Prove that there is no injection from $\Bbb{R}$ to $\Bbb{N}$.

Question

Knowing that there is no surjection from $\Bbb{N}$ to $\Bbb{R}$, I also know that there is no injection going the other way.

I know how to prove that there is no injection from the power set of $S$ to $S$, but how can I prove that there is no injection from $\Bbb{R}$ to $\Bbb{N}$?

(I would, of course, be happy with showing no injection from $(0,1)$, or any other interval to $\Bbb{N}$.)

[EDIT] I usually prove that cardinality of $\mathcal{P}(S)$ is greater than that of $S$ by showing that any function $f: S \to \mathcal{P}(S)$ fails to be surjective. This is done by showing that there is no $s \in S$ for which $f(s) = {\{ s\in S | s \notin f(s) \}}$.

It is possible instead to show that any function $f:\mathcal{P}(S) \to S$ fails to be injective by showing that the image of $T = \{s \in S| \exists U \left( f(U)=s \land s \notin U \right) \}$ must be the image of two elements of $\mathcal{P}(S)$.

I would like to replace the usual diagonal proof that any function $\Bbb{N} \to (0,1)$ fail to be surjective with a proof that any function $f:(0,1) \to \Bbb{N}$ fails to be injective. (Or that any function $f:\Bbb{R} \to \Bbb{N}$ fails to be injective.)

Answer 1

Schröder–Bernstein theorem:

If there exist injective functions $f : A \to B$ and $g : B\to A$ between the sets $A$ and $B$, then there exists a bijective function $h : A \to B$.

Your $A$ and $B$ are $\Bbb{N}$ and $\Bbb{R}$.

Answer 2

"I know how to prove that there is no injection from the power set of $S$ to $S$, but how can I prove that there is no injection from $\mathbb R$ to $\mathbb N$?"

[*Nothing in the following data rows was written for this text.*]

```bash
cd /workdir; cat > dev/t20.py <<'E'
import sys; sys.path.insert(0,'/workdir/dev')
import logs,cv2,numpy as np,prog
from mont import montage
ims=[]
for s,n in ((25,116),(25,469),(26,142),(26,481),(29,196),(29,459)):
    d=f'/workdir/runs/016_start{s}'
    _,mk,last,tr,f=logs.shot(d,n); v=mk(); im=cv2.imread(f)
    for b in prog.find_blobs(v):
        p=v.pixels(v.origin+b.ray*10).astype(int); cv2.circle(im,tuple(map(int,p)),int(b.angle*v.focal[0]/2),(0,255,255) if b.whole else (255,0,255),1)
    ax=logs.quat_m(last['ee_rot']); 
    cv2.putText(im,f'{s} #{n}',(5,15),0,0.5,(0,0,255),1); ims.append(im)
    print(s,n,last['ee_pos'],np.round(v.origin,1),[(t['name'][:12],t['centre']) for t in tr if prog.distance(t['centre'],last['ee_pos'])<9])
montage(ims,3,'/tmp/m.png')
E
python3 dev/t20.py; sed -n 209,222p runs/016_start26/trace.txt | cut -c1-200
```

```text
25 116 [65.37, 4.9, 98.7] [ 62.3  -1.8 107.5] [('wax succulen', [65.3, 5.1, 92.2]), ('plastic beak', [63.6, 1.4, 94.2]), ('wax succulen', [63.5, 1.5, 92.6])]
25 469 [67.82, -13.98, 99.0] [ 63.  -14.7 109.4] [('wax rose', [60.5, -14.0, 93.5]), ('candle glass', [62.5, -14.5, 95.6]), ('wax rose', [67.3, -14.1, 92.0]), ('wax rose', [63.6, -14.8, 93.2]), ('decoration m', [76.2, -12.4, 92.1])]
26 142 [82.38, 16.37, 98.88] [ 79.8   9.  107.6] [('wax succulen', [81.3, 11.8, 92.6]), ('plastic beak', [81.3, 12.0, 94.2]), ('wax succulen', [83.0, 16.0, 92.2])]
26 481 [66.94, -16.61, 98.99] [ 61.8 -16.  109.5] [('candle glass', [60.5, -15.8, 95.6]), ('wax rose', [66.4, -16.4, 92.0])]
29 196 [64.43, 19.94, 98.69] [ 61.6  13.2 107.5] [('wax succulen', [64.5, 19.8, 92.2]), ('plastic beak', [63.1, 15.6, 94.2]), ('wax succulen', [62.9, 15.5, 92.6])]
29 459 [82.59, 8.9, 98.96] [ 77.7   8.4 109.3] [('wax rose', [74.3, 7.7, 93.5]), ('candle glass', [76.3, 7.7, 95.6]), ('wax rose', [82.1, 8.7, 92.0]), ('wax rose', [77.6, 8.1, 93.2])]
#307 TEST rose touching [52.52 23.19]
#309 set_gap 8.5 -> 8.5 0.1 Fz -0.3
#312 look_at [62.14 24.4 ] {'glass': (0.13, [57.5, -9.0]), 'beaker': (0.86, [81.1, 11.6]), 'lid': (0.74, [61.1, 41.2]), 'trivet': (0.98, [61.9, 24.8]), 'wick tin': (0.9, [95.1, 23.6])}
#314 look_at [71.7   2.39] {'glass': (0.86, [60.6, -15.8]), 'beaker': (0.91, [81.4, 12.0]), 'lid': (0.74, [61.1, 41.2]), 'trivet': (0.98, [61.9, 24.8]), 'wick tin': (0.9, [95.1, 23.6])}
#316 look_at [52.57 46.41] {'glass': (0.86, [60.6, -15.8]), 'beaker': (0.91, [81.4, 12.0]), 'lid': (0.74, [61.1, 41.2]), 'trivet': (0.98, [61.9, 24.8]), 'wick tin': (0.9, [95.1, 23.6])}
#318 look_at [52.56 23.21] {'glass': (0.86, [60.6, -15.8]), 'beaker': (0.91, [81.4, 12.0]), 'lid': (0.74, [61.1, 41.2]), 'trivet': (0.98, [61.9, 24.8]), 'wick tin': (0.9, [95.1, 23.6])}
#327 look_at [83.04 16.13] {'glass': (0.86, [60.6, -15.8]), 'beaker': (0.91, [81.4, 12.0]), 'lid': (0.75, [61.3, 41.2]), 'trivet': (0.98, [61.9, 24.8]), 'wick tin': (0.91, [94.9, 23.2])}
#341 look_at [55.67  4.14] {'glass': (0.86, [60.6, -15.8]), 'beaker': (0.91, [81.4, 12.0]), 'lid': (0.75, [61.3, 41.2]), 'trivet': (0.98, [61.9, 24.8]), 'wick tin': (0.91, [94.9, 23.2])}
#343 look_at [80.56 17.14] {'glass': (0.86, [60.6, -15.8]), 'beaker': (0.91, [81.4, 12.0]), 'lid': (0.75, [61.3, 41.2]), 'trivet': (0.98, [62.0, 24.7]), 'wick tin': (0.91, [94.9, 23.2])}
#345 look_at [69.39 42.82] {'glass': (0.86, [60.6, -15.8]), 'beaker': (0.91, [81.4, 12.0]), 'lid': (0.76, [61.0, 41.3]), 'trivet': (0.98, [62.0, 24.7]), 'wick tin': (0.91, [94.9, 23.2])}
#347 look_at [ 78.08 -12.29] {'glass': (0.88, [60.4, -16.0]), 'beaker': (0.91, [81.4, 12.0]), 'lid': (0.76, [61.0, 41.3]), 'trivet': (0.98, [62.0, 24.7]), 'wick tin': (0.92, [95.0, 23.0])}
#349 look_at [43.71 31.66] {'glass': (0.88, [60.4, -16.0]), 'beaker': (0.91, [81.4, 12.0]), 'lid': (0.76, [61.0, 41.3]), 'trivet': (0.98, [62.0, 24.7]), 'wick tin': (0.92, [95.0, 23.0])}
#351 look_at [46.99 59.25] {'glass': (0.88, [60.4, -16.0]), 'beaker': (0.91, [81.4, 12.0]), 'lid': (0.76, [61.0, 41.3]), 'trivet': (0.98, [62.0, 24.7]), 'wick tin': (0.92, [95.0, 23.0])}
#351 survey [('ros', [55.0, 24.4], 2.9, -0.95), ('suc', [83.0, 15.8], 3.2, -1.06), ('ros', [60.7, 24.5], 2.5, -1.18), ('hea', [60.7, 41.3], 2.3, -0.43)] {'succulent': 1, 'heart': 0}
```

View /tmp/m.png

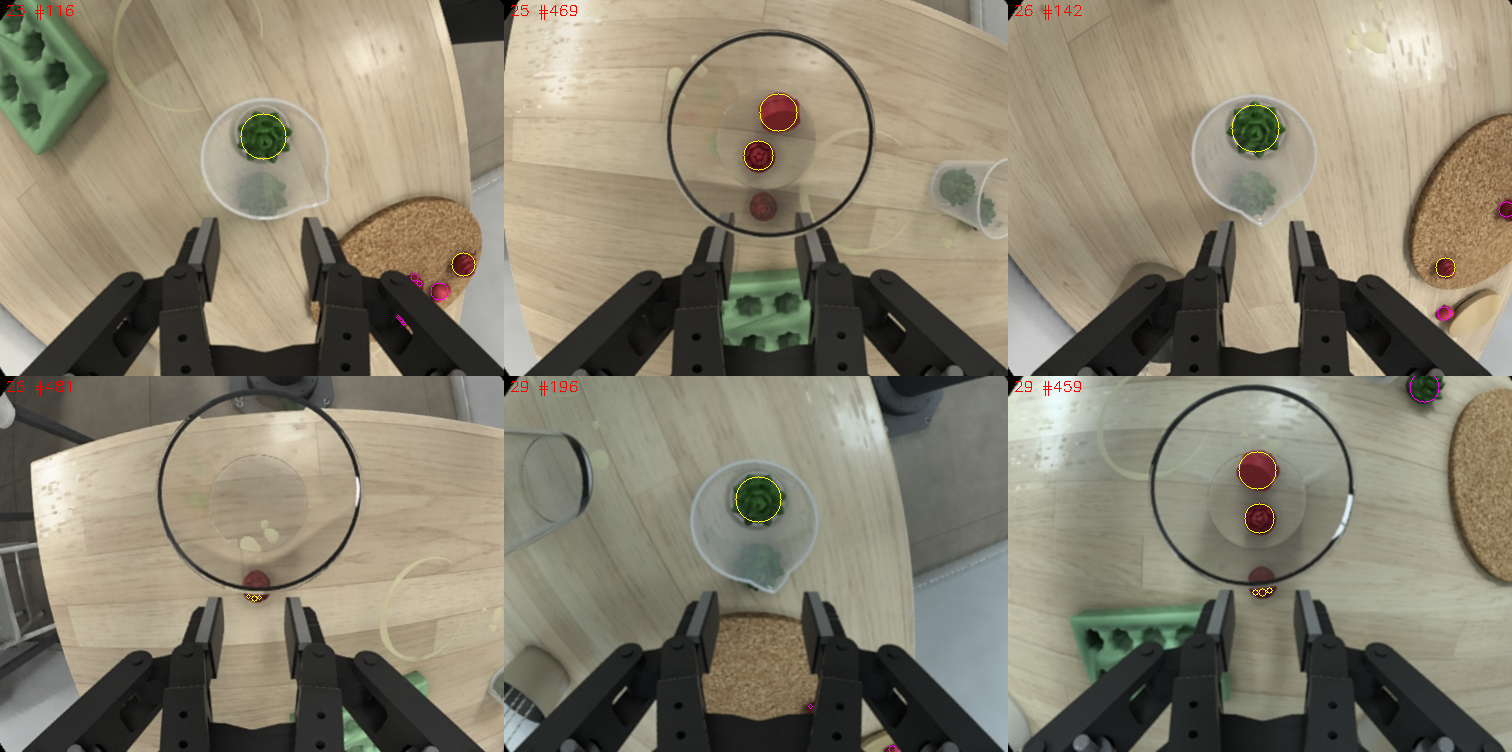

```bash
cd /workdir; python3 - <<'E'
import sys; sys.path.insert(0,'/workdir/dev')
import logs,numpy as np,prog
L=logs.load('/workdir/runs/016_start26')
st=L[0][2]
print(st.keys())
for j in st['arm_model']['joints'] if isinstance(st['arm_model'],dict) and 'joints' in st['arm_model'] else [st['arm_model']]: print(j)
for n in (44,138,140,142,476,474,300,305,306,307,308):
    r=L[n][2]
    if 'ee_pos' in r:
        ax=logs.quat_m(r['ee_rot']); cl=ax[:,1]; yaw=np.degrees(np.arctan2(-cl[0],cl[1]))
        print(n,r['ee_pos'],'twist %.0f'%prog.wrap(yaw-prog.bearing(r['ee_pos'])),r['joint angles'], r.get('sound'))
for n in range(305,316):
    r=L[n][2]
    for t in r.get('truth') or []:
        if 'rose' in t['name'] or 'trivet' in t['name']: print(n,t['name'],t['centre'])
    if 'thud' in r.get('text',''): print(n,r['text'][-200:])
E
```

Using binary decimal expansions of real numbers, you can show that there is an injection $(0,1)$ to $\mathcal P(\mathbb N)=2^\mathbb N$ with image whose complement is a countable set. Using the elementary fact you have above, this should be enough information to proceed directly, without appealing to the Cantor-Shroeder-Bernstein theorem.

UPDATE: I see your edit, and I think this answers your question better. Any injection $(0,1) \rightarrow \mathbb N$ will admit a partial inverse $M\rightarrow (0,1)$ where $M$ is some subset of $\mathbb N$. Then you can use that any infinite subset of $\mathbb N$ is in bijection with $\mathbb N$ (or prove from first principles of induction using the fact that $\mathbb N$ is well ordered). Then use your previous knowlegde of the diagonal proof that $\mathbb N$ does not inject into $(0,1)$, after eliminting the case that $M$ is finite.

Even if you want a direct proof, I believe some abstraction is probably helpful and the 'right' thing to do.